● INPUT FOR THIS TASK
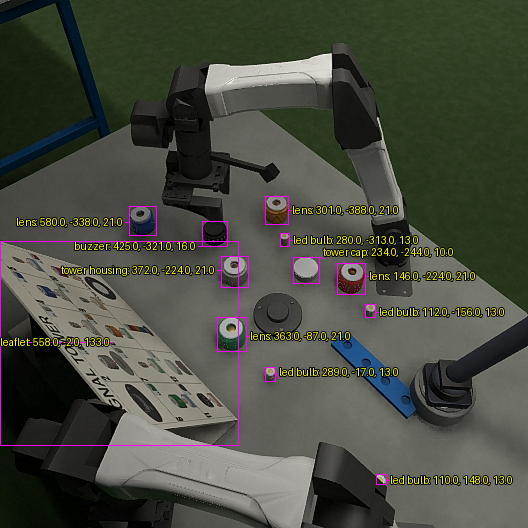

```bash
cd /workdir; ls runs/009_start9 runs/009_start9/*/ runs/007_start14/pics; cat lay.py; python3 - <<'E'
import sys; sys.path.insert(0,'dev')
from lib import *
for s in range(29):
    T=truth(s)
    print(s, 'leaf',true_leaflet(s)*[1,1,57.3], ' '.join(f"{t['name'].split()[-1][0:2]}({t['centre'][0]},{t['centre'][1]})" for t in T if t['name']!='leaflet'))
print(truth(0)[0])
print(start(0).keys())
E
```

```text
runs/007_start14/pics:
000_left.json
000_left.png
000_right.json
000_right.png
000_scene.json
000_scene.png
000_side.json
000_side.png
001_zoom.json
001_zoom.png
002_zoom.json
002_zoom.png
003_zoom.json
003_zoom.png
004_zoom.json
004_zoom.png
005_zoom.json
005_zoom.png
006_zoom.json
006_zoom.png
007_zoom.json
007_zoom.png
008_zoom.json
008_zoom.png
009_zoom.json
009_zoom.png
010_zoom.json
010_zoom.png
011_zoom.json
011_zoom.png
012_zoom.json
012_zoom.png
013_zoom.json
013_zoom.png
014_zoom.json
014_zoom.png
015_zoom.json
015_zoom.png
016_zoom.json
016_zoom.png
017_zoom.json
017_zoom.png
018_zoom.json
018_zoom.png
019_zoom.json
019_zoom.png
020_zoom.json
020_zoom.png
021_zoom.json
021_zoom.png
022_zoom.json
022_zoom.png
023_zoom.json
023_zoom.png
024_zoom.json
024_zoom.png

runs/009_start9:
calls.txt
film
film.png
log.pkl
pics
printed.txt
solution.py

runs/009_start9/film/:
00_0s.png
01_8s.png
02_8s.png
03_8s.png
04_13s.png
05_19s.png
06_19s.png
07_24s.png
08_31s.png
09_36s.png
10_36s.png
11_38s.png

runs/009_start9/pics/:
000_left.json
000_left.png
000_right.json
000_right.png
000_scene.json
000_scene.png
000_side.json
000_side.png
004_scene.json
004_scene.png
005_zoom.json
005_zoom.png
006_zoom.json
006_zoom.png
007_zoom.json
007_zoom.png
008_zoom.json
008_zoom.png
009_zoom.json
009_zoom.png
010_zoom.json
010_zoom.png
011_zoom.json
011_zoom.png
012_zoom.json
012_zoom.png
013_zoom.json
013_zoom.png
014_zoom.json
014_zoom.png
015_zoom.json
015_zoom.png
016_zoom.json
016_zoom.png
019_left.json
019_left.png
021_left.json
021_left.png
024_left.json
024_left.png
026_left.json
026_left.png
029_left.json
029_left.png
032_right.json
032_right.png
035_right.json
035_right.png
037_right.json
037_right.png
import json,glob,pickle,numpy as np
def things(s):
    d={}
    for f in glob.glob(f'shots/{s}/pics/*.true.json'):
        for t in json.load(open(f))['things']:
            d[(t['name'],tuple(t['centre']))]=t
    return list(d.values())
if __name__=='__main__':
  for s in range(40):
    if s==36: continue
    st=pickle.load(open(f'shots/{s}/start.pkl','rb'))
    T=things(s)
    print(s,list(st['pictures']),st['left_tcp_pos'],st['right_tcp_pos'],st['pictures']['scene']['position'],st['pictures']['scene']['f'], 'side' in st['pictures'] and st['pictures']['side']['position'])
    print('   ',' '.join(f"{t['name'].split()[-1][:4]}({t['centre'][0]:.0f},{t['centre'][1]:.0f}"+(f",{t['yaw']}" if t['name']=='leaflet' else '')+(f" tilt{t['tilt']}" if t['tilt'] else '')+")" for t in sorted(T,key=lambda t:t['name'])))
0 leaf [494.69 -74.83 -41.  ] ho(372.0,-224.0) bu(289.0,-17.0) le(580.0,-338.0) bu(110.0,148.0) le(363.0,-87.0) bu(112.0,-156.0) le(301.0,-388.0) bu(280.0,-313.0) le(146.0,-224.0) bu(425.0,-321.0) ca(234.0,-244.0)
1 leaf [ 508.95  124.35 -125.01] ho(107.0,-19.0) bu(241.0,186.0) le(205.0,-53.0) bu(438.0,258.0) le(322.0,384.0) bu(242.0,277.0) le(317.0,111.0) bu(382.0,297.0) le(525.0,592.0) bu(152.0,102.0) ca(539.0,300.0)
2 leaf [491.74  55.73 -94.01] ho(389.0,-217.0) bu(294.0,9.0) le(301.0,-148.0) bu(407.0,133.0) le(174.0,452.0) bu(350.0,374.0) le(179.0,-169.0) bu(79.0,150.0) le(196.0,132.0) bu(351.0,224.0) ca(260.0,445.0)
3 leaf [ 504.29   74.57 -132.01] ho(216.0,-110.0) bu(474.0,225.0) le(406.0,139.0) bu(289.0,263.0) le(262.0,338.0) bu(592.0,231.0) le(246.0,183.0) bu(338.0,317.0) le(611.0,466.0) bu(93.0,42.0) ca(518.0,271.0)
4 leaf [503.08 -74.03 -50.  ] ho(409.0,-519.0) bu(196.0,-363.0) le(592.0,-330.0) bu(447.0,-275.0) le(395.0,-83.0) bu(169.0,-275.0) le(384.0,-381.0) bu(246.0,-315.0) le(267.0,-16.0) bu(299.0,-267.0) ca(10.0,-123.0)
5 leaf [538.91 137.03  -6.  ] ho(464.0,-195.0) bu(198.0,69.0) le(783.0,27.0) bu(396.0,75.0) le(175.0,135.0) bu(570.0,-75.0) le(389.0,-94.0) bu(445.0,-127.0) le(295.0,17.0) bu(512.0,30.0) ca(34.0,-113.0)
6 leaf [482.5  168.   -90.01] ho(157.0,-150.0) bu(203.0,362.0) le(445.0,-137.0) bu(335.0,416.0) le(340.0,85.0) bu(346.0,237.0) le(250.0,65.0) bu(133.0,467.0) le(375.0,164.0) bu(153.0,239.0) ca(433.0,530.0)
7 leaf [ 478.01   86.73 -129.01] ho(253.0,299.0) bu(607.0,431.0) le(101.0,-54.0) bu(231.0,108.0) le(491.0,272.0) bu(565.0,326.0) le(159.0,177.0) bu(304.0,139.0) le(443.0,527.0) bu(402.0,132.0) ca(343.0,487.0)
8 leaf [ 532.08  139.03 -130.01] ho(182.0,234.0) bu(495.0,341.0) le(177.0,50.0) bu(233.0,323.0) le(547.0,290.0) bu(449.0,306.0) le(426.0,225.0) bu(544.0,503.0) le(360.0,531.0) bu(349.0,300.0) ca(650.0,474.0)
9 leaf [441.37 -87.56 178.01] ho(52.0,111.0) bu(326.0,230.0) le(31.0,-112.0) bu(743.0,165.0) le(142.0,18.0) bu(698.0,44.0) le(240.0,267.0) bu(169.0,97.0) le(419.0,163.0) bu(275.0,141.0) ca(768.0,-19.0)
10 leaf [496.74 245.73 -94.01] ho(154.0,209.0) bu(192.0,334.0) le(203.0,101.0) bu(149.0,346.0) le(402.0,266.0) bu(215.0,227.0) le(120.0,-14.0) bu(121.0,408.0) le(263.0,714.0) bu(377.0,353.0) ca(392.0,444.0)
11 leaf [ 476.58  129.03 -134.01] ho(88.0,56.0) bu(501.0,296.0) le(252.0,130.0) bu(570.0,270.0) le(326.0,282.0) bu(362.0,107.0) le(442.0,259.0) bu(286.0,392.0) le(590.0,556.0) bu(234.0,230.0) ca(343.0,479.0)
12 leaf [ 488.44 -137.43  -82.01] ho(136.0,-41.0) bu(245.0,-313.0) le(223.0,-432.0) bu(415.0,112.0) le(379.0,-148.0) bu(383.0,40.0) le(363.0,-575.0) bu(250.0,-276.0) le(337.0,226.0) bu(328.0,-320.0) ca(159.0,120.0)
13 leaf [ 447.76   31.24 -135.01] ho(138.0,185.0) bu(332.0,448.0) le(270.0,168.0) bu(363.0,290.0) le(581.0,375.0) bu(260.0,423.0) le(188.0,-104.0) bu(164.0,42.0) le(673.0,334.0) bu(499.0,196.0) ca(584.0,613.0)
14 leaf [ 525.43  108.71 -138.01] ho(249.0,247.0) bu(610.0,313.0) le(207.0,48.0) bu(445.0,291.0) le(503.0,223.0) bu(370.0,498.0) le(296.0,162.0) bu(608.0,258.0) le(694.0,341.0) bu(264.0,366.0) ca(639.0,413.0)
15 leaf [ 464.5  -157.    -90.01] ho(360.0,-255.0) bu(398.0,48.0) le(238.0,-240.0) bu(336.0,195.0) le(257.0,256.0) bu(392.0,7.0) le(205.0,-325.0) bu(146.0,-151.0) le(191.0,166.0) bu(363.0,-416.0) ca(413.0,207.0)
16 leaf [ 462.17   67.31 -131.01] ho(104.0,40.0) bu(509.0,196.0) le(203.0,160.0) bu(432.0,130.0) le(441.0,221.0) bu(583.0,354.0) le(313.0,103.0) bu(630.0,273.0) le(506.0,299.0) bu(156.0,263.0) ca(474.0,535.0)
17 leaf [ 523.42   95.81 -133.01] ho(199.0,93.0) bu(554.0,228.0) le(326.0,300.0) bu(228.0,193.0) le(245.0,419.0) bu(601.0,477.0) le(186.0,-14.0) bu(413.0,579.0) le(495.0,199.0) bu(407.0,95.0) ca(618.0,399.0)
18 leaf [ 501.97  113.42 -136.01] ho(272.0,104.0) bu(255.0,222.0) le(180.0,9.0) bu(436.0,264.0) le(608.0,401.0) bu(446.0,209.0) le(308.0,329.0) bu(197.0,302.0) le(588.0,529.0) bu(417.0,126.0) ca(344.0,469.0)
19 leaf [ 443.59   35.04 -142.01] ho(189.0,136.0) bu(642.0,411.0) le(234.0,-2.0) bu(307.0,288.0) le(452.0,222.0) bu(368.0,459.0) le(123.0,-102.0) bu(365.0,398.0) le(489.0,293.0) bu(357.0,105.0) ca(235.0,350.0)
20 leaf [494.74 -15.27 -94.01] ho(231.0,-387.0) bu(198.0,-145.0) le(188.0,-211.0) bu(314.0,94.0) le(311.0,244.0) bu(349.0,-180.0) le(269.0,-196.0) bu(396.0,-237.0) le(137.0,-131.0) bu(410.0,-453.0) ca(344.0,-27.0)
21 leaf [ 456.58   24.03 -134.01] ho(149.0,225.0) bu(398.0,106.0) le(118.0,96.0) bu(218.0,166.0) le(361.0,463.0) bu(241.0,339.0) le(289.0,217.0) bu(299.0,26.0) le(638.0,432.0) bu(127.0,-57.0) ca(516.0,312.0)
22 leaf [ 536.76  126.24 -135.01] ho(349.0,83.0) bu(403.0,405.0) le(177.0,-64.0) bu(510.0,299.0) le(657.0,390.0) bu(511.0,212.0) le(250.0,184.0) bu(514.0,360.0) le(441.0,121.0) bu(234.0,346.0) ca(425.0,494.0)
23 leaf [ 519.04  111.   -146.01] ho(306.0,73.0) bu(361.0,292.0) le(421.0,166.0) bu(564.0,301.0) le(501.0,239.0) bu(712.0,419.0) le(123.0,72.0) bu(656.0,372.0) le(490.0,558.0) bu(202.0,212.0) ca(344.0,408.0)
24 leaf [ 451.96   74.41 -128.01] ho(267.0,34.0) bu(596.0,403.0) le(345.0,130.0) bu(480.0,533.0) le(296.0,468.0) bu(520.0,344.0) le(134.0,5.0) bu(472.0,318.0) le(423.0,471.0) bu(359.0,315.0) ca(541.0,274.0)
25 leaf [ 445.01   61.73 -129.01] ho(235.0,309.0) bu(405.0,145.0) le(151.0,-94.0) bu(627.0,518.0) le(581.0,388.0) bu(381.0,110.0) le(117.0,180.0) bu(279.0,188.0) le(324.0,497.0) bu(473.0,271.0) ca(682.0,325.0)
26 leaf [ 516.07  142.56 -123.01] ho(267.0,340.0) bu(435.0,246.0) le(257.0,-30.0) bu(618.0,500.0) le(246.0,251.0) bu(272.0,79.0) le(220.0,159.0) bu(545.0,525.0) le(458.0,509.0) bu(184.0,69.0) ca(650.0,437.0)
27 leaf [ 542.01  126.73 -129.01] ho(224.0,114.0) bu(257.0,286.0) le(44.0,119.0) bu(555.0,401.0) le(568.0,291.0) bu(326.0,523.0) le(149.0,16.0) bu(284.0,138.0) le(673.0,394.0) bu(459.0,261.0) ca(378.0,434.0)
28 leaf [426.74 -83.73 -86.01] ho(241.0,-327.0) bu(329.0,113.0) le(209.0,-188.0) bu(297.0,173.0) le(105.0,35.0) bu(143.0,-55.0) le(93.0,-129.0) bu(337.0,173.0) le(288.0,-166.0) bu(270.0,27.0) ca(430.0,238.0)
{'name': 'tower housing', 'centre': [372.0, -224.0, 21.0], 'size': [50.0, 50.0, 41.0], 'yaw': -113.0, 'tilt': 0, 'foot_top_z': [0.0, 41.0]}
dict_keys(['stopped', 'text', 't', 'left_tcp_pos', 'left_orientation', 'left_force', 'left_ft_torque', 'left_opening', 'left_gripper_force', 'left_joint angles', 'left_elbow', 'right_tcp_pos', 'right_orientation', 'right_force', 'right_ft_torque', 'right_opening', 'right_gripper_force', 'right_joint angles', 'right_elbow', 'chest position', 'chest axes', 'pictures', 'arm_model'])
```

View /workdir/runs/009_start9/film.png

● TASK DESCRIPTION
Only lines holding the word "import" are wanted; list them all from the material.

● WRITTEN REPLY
import sys; sys.path.insert(0,'dev')
from lib import *
import json,glob,pickle,numpy as np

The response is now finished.